Initialement connu sous le nom de Comité du Mékong, le MRC a été créé en 1957 en vertu d’un statut approuvé par les Nations Unies, mais conçu par Raymond Wheeler, un lieutenant général américain à la retraite qui a combattu les Japonais en Asie du Sud-Est pendant la Seconde Guerre mondiale.

Le modèle était la Tennessee Valley Authority, l’un des grands projets du New Deal du président Franklin Roosevelt dans les années 1930 qui a construit des barrages le long de la rivière Tennessee et a apporté des avantages en matière d’électricité, d’irrigation et de contrôle des inondations à plusieurs États américains.

Mais transplanter l’idée en Asie du Sud-Est – en particulier au milieu de l’instabilité de la guerre froide et plus tard des guerres d’Indochine – n’a pas obtenu les mêmes résultats.

La Chine n’a jamais été un partenaire du précurseur du MRC, pas plus que le Myanmar, car cette décision faisait alors partie d’une stratégie plus large visant à unir les régimes pro-occidentaux de Thaïlande, du Laos, du Cambodge et du Sud-Vietnam contre la Chine communiste et le Nord-Vietnam.

Les nouvelles initiatives de Washington, d’autre part, ont été limitées par un nouveau paysage géopolitique où le Laos et le Cambodge sont beaucoup plus proches de la Chine que les États-Unis, et la Birmanie post-coup d’État glisse à nouveau dans l’orbite de la Chine.

Alors que les États-Unis et d’autres pays occidentaux ont condamné la répression politique non seulement au Myanmar mais aussi au Cambodge et dans une moindre mesure même au Vietnam, la Chine n’a aucun scrupule à la lumière de son propre bilan en matière de droits humains.

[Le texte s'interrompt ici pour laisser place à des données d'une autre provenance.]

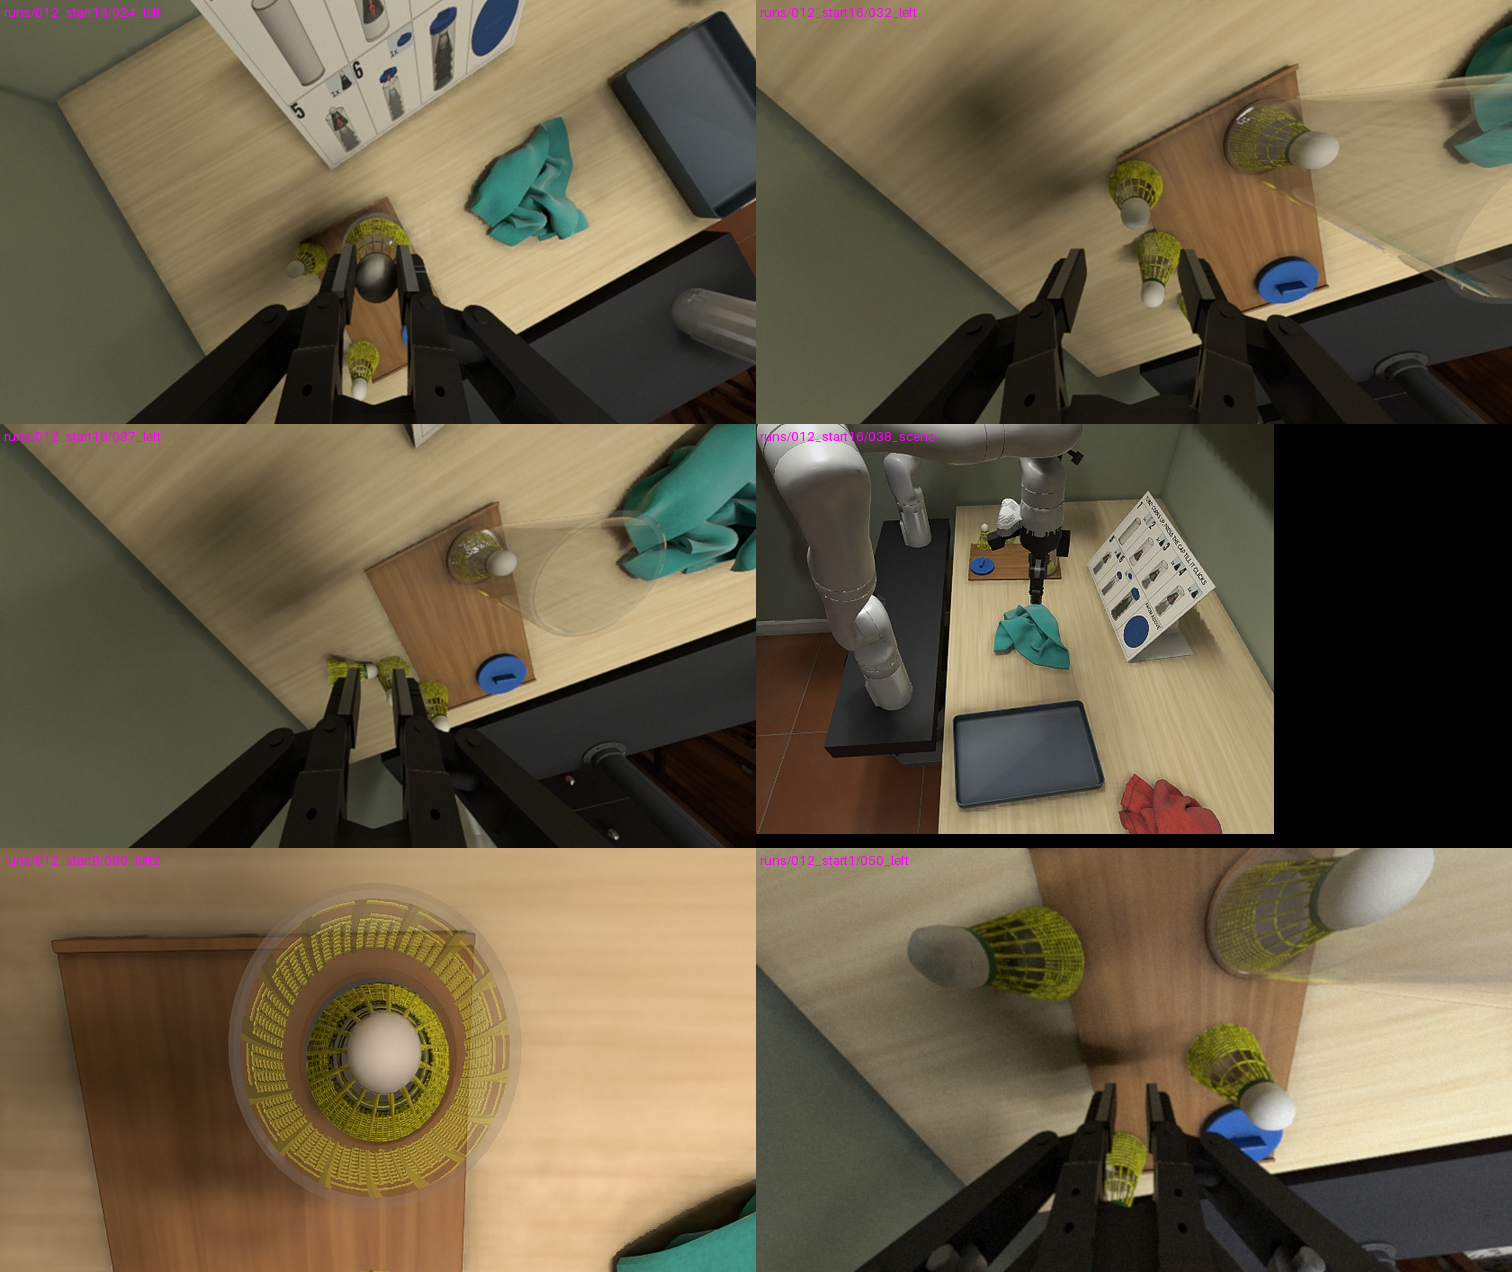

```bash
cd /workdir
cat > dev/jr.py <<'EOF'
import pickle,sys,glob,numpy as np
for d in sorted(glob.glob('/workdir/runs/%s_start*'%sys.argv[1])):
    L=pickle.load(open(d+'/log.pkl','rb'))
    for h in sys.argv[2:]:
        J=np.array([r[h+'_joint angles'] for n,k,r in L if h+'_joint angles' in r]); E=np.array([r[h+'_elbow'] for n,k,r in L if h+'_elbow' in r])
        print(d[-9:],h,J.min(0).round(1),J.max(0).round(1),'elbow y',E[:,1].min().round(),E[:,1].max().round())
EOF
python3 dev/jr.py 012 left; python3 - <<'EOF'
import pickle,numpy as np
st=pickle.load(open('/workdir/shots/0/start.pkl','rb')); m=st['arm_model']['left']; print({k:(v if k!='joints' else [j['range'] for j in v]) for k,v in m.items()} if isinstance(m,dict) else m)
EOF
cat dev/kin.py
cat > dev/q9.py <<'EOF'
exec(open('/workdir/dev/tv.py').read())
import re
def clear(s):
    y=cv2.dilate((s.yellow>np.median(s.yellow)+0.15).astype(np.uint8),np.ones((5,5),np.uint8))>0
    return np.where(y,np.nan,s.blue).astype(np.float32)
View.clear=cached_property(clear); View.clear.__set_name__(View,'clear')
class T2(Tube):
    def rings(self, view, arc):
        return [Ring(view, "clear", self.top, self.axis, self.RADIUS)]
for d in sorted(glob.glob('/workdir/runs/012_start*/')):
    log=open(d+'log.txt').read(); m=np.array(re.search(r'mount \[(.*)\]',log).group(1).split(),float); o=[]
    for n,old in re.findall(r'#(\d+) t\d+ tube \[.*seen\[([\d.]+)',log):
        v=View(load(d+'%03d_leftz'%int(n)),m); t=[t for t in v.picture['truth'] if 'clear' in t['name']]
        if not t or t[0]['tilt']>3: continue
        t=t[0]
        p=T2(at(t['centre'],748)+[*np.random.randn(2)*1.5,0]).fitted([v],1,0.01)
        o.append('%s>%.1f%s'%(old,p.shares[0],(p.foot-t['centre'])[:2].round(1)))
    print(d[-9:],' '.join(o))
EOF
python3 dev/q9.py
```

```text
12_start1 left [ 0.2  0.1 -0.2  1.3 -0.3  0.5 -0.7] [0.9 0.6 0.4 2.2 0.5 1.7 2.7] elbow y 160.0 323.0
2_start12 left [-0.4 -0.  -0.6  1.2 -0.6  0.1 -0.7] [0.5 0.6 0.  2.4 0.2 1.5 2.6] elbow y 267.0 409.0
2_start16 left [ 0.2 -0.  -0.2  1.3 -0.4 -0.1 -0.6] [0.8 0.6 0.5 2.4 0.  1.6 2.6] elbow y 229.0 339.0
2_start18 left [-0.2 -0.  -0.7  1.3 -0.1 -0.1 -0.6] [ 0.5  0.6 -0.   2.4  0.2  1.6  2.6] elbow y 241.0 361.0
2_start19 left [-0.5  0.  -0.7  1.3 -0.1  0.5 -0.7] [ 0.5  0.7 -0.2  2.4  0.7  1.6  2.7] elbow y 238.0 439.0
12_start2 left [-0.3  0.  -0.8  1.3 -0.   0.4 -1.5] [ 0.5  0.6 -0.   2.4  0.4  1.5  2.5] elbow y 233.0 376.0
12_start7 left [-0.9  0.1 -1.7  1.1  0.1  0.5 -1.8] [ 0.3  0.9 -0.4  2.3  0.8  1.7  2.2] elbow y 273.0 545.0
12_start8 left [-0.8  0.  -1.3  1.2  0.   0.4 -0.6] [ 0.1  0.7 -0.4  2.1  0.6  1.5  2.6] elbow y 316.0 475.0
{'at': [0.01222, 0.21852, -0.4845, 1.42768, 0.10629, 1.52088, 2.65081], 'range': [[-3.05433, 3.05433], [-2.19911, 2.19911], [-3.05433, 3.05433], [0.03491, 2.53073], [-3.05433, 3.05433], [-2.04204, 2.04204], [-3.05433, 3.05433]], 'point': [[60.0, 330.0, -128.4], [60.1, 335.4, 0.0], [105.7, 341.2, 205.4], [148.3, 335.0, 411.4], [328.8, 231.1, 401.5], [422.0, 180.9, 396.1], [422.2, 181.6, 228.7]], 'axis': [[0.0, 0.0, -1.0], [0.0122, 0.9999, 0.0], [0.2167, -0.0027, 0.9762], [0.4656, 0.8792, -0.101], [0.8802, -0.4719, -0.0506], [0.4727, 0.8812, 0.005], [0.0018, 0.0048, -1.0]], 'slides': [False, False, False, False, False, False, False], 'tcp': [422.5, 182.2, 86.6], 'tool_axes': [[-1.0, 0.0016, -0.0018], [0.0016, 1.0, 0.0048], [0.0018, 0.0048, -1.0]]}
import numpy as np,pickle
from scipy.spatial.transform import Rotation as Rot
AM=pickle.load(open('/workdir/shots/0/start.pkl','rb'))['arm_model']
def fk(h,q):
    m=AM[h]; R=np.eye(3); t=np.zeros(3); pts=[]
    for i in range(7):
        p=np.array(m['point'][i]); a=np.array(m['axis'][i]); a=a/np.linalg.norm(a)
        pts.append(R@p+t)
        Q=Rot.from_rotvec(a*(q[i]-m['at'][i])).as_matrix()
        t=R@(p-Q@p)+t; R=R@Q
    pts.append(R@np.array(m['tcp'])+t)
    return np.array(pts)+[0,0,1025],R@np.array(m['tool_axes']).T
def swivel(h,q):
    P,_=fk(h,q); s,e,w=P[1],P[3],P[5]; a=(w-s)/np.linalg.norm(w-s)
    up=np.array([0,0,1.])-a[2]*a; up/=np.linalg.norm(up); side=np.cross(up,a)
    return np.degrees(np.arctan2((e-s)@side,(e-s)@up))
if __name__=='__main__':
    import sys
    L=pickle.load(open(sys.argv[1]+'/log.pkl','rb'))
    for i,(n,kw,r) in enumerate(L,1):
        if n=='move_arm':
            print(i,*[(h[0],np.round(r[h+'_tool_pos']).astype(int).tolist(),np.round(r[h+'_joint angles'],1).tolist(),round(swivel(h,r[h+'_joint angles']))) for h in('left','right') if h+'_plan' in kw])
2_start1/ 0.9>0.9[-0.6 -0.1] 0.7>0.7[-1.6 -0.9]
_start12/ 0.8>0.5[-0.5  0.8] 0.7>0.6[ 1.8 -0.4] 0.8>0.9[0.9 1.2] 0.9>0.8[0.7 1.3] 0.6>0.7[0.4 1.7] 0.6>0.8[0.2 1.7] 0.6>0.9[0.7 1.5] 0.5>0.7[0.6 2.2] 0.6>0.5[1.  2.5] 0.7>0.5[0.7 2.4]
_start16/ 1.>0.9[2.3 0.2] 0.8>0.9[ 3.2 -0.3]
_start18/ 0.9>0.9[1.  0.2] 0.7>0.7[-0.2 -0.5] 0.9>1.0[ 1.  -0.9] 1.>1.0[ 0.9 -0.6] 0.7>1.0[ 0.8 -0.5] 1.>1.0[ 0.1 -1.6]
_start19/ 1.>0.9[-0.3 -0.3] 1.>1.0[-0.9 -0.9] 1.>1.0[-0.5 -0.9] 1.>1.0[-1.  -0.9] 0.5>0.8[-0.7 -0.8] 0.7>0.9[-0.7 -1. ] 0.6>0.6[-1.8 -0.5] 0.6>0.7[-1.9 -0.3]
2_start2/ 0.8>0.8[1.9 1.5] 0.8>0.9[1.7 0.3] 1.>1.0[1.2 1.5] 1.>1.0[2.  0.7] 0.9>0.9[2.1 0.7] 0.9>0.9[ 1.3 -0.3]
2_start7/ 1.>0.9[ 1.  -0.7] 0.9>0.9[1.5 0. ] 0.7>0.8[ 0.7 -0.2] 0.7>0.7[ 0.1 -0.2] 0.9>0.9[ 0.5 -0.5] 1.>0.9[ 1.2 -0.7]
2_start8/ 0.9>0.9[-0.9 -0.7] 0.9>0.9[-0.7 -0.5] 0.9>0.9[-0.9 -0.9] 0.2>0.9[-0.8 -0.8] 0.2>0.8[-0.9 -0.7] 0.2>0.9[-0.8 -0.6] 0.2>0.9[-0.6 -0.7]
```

Ensuite, le secrétaire d’État américain Mike Pompeo a accusé les entreprises chinoises de « pratiques d’exploitation » dans le fleuve Mékong, pour lesquelles il a blâmé la China Communications Construction Company comme un grand contrevenant. Il a également déclaré que le Parti communiste chinois était responsable de l’augmentation du trafic d’êtres humains, d’espèces sauvages et de drogue dans la région.

L’administration de Joe Biden met également l’accent sur le partenariat Mékong-États-Unis, vu lors des visites du vice-président américain Kamala Harris à Singapour et au Vietnam au début du mois.

Des cargos chinois naviguent sur le Mékong près du Triangle d’Or à la frontière entre le Myanmar, le Laos et la Thaïlande en mars 2016. Photo : AFP

Pendant son séjour à Singapour, Harris a déclaré que « nos partenariats à Singapour, en Asie du Sud-Est et dans l’ensemble de l’Indo-Pacifique sont une priorité absolue pour les États-Unis ». Elle s’est également prononcée contre les revendications excessives de la Chine en mer de Chine méridionale, un message qu’elle a répété lors de son voyage ultérieur au Vietnam.

Mais les chances sont sans doute contre Washington sur le Mékong. La Chine avance plus vite et avec plus de détermination que les États-Unis pour affirmer son influence sur les nations du Mékong.

Parce que la Chine est située en amont du fleuve et a montré sa capacité à l’éteindre à volonté, les initiatives du MRC, du partenariat Mékong-États-Unis et du Japon semblent destinées à devenir des accessoires dans une autre compétition croissante pour l’influence régionale.